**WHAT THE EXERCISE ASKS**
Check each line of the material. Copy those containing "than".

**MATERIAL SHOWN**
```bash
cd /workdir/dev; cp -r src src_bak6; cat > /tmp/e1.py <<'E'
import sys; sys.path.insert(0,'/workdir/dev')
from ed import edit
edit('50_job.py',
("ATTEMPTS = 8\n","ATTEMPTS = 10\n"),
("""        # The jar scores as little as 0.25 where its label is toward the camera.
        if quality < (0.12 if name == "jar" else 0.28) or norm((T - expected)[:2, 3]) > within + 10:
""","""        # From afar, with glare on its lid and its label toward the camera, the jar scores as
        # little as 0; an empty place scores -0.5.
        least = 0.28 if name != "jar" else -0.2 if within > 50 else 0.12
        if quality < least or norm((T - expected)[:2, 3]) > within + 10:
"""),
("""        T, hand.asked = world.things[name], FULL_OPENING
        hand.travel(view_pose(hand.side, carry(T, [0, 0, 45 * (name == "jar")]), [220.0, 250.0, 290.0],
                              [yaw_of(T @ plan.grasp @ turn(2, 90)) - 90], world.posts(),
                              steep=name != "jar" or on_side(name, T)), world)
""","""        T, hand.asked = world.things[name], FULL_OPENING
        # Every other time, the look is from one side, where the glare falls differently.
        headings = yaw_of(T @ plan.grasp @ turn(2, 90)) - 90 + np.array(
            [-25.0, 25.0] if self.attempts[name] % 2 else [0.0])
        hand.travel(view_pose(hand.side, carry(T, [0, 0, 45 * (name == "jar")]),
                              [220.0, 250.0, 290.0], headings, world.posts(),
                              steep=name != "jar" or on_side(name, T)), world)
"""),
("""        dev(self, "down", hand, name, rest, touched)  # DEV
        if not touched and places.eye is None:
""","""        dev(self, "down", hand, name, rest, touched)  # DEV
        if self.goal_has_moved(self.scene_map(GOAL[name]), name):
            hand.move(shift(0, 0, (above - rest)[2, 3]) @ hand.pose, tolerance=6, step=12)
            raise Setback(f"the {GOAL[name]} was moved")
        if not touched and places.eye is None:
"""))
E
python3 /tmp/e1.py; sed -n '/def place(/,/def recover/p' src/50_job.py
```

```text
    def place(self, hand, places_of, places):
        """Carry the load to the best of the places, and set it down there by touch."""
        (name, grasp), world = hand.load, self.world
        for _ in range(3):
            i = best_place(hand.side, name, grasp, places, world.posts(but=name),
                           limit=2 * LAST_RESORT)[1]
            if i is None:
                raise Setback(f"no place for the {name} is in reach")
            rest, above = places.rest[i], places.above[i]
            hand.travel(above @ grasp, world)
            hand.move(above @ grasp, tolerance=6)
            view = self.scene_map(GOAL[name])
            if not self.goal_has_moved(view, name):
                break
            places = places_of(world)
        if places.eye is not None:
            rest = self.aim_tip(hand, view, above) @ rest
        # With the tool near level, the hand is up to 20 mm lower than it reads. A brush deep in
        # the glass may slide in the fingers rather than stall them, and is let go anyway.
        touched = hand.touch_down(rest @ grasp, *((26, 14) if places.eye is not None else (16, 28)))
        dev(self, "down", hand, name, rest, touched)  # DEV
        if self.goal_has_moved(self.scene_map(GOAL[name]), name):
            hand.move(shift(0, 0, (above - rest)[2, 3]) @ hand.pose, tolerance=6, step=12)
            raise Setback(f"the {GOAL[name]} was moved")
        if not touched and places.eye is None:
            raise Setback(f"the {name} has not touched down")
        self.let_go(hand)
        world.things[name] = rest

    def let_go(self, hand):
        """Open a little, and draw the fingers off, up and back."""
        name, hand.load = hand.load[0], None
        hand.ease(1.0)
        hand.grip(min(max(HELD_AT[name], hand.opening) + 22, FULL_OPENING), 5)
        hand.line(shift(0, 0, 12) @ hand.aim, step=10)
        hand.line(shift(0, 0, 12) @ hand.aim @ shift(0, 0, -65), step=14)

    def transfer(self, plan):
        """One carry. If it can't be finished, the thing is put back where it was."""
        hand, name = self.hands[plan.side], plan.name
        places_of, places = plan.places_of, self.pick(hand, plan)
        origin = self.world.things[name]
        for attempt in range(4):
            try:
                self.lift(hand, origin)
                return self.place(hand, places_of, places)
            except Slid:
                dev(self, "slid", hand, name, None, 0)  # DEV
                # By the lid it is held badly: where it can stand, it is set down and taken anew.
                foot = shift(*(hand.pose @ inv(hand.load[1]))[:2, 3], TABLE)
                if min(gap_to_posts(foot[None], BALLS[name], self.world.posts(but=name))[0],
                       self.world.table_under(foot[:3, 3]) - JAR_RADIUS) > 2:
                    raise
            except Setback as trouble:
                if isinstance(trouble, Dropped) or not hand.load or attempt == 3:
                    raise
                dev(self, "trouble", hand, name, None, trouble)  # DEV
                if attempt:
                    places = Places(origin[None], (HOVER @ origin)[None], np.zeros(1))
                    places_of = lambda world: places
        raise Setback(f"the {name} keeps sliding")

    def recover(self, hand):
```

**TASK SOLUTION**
        # With the tool near level, the hand is up to 20 mm lower than it reads. A brush deep in
        # the glass may slide in the fingers rather than stall them, and is let go anyway.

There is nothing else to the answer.